As announced in January 2017, the Government will legislate to increase to the turnover threshold, for the self-employed or partnerships, to be able to use the cash basis from £83,000 to £150,000 and brings in
a ‘simple’ list of disallowed expenditure to simplify the rules for allowable deductions under the cash basis.
Self-employed and partnerships of individuals that meet certain requirements can elect to be taxed on the ‘cash basis’, rather than a traditional accruals accounting basis, under which profits are calculated based on income and expenses accrued during the accounting period. Under the cash basis, businesses are only taxed on income when it has been received and can claim a deduction when they actually pay for an expense.
It was announced in January 2017 that the following changes to the cash basis will be made, with effect from 6 April 2017:
As part of the first change above, the exit threshold, above which those on the cash basis must switch to traditional accounting will be increased from £166,000 to £300,000.
Both changes follow consultation and the Government is to amend the original draft list of disallowed expenditure.
Whether the cash basis of accounting is beneficial will depend very much on the nature of a particular business and the availability of reliefs. For example, relief for losses against other income are not available to those using the cash basis. Nevertheless, for certain traders the cash basis can prove a simple method of accounting. Any moves to simplify and broaden the availability of the cash basis are therefore to be welcomed.

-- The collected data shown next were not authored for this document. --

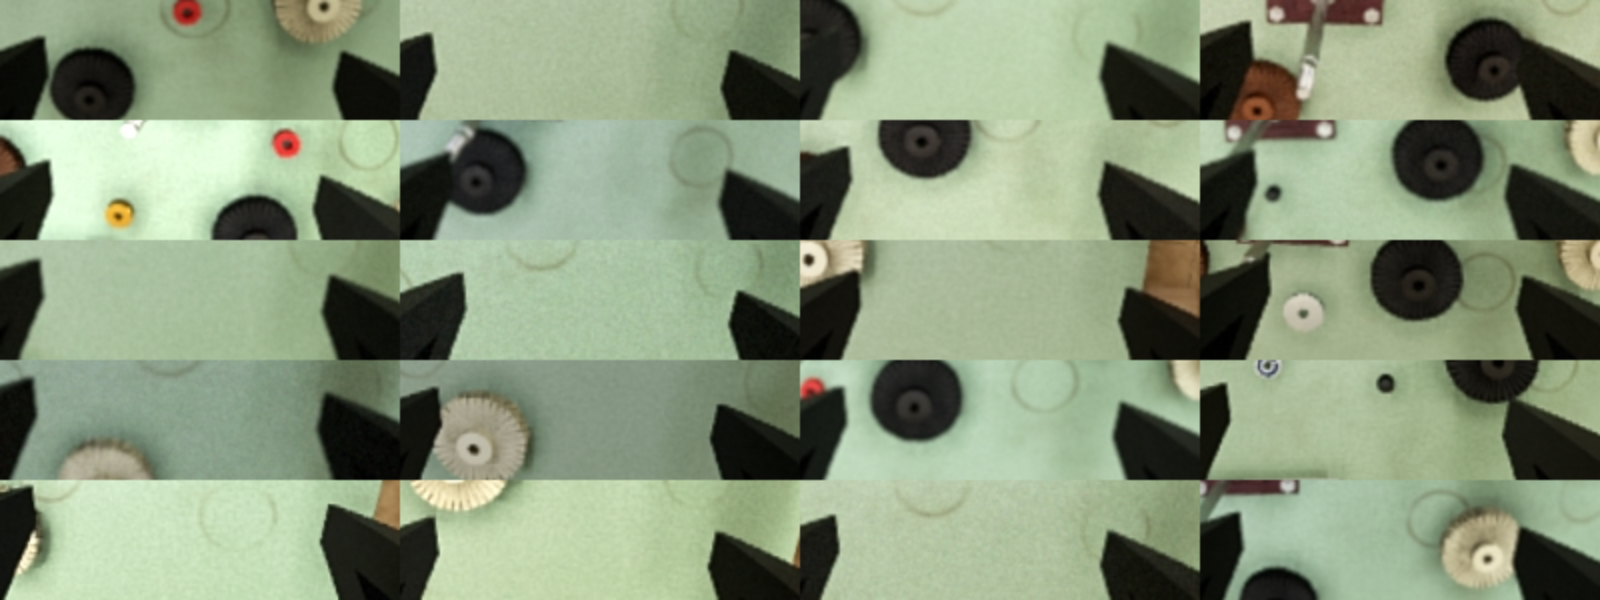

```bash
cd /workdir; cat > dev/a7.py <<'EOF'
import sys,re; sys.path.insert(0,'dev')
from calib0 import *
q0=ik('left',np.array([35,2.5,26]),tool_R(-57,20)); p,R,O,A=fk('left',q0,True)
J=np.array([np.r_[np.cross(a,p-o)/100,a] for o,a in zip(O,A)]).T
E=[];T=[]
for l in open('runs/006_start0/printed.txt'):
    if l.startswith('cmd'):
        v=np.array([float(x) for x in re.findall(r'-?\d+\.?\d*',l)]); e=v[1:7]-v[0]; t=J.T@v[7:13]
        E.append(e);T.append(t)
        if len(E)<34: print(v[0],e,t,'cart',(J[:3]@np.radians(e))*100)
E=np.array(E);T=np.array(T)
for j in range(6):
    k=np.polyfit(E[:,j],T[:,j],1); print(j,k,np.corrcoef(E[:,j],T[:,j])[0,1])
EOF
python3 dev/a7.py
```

This legislation will take effect from 6 April 2017, and will allow unincorporated property businesses with rental receipts of £150,000 or less to calculate their taxable profits using a cash basis of accounting as opposed to using the Generally Accepted Accounting Principles (GAAP) otherwise known as the accruals basis.
Certain unincorporated property businesses will be excluded, including limited liability partnerships, trusts and partnerships with corporate partners.
Unlike the cash basis for trading businesses, which have to opt in to the cash basis, landlords will have the option to opt out of the cash basis and continue to use the accruals basis. Landlords will be able to elect this for each property business (UK and overseas property businesses are treated separately for tax purposes). Landlords who jointly own a rental property will also be able to decide individually which method to use, provided they are not spouses or civil partners.
In an effort to align the treatment between the cash basis and people who elect to use the accruals basis, the initial cost of items used in a dwelling house will not be an allowable expense under the cash basis. The replacement of domestic items relief will continue to be allowed when the expenditure is paid.Following a consultation announced in August 2016, the Government will look to legislate to allow most unincorporated property businesses to calculate their taxable profits using a cash basis of accounting.
Although another change to property taxation may seem unwelcome, the apparent effort to simplify the accounting for straight-forward taxpayers should be applauded. The cash basis of accounting will require fewer adjustments to be made to rental accounts by taxpayers and thereby simplify the record keeping process.
However, there are a number of factors to note. The different opt in/opt out approaches for this basis and the main cash basis may cause confusion. In addition, for landlords facing the new rules on restriction of interest relief from April 2017, where the flow of rent receipts is uneven they could face higher rate tax and lose interest relief one year, while having unused basic rate band in another, giving rise to an additional tax cost, not just a timing difference.
This measure is part of the drive towards Making Tax Digital when landlords will need to file on a quarterly basis making any simplification both appreciated and necessary.